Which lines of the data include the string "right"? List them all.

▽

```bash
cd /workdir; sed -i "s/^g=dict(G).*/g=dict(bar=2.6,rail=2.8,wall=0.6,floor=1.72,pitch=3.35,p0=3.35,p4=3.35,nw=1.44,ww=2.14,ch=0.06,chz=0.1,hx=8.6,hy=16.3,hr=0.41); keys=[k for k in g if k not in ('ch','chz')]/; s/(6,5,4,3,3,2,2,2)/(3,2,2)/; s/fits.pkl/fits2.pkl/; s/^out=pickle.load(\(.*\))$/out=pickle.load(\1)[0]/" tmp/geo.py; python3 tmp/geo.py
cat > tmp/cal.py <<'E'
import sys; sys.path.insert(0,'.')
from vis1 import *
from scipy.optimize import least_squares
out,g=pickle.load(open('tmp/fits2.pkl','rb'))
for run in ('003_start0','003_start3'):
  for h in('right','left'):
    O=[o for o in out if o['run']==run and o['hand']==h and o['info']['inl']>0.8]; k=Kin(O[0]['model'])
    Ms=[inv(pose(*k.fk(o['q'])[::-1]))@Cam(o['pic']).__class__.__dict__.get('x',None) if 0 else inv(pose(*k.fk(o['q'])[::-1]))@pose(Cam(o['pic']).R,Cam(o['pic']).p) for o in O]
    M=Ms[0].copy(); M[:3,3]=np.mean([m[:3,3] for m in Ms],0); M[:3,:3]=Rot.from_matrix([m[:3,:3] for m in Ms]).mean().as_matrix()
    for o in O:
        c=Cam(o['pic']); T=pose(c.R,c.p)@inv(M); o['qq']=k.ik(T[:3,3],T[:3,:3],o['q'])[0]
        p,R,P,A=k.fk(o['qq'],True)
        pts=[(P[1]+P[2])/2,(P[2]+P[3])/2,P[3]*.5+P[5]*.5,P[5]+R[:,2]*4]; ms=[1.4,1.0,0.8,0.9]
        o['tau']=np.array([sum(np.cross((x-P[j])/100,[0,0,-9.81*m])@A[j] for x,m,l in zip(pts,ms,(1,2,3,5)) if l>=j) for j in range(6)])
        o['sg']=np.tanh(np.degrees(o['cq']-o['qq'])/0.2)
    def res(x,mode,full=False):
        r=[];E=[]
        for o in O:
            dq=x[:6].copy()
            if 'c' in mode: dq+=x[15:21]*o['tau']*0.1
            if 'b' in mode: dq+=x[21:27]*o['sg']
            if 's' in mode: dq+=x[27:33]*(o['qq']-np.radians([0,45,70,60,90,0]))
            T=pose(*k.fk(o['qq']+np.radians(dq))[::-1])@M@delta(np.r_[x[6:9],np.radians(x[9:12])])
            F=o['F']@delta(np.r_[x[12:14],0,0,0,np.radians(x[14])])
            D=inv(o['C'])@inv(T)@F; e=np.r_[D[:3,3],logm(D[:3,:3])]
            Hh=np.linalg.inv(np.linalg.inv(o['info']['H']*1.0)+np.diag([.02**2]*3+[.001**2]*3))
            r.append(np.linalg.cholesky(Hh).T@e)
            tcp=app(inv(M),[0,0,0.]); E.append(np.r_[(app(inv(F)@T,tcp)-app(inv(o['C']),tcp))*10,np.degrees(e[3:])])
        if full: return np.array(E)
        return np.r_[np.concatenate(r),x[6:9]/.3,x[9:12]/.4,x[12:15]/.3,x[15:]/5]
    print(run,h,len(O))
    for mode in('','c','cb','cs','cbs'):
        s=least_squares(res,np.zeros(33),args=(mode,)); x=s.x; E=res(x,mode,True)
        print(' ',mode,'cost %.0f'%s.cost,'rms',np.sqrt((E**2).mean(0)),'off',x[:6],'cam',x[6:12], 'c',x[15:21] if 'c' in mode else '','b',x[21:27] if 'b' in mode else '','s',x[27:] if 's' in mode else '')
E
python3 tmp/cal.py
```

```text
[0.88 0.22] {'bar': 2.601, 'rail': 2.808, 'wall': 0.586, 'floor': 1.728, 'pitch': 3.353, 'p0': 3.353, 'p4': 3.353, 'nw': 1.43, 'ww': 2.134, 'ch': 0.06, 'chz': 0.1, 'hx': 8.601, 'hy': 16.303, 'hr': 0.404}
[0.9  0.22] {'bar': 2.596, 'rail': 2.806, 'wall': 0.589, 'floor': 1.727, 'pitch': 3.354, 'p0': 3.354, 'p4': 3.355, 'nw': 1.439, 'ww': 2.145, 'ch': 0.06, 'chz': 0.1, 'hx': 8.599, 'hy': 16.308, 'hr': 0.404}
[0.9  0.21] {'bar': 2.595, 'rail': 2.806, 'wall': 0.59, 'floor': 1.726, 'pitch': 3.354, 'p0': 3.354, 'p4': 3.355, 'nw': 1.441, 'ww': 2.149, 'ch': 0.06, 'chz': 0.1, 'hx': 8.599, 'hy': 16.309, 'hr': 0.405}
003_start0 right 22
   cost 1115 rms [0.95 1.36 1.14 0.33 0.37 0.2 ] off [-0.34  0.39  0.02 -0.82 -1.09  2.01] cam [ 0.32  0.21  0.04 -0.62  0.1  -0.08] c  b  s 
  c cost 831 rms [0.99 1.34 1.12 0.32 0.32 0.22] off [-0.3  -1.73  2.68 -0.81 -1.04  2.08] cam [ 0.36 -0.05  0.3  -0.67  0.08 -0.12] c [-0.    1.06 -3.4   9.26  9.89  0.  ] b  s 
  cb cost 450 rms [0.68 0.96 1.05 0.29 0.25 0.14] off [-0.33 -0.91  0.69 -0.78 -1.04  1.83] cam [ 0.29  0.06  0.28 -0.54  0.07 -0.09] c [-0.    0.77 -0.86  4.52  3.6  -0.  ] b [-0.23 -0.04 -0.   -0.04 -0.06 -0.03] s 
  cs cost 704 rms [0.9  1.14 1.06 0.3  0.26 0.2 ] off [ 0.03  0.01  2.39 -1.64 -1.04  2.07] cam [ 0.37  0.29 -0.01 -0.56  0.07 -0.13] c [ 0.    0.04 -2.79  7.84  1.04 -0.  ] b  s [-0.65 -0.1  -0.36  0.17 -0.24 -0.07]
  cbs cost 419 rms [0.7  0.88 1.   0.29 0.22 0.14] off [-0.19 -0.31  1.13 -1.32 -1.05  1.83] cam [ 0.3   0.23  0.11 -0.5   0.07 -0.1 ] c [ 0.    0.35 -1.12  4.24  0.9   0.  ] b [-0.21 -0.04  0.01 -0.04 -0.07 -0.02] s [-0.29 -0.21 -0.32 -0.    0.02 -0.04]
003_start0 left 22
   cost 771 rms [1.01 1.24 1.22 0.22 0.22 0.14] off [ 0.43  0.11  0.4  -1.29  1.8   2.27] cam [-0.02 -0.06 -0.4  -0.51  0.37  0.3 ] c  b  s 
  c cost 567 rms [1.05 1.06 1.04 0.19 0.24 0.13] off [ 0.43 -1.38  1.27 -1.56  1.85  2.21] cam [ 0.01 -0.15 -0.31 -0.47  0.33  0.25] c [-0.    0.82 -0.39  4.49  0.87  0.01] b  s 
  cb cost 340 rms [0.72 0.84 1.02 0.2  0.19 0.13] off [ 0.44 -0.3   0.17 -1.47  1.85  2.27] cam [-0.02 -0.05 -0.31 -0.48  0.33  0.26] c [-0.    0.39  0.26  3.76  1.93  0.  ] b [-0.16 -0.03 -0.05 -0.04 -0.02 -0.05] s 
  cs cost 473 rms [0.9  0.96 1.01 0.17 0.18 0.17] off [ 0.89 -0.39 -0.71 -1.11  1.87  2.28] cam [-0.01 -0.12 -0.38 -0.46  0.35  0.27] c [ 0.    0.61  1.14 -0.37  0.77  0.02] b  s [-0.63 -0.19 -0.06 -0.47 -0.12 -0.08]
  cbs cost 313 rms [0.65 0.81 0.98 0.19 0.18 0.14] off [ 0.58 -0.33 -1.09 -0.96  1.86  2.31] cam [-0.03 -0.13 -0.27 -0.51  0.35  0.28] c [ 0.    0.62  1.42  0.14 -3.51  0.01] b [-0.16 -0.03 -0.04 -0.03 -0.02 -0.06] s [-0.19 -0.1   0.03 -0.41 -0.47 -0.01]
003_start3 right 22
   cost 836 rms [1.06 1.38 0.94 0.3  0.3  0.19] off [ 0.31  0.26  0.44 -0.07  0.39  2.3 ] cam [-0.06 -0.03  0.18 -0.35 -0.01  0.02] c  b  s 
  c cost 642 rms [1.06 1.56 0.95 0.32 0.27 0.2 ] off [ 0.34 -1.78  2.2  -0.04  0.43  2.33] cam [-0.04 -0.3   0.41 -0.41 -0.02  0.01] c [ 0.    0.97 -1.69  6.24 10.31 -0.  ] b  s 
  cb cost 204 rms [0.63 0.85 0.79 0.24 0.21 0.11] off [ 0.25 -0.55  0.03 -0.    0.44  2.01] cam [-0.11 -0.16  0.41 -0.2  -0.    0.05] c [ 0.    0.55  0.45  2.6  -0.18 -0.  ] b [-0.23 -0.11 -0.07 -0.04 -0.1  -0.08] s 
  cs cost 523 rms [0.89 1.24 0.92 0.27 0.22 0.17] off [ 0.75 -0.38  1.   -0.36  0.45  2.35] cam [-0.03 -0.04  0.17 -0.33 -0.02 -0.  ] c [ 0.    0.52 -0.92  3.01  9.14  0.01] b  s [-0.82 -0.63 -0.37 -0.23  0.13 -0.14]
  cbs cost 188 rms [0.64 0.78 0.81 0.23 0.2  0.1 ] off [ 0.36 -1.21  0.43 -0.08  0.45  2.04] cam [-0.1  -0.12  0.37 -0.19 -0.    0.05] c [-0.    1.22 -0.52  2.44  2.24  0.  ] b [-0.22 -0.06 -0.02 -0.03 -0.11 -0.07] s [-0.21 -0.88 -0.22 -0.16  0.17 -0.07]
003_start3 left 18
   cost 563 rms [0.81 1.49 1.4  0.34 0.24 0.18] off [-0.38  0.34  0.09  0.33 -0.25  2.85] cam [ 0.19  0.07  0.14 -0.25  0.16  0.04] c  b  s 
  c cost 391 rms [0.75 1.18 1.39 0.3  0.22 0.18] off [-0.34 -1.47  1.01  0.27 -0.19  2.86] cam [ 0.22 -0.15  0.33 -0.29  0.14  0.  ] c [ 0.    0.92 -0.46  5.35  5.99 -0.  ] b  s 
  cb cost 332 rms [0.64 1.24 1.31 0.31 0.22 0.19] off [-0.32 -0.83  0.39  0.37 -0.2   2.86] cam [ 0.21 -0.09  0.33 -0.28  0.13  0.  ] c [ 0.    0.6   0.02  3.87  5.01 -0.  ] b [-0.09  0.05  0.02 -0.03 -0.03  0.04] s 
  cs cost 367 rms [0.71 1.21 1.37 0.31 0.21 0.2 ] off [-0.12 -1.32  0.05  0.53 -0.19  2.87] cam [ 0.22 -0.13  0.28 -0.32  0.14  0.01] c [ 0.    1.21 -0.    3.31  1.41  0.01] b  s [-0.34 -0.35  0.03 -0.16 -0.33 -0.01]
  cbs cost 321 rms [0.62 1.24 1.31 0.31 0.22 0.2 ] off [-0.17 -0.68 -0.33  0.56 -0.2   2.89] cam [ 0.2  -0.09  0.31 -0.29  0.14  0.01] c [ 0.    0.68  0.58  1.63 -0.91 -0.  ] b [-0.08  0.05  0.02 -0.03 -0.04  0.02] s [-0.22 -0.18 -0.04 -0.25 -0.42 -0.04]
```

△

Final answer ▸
  for h in('right','left'):
003_start0 right 22
003_start3 right 22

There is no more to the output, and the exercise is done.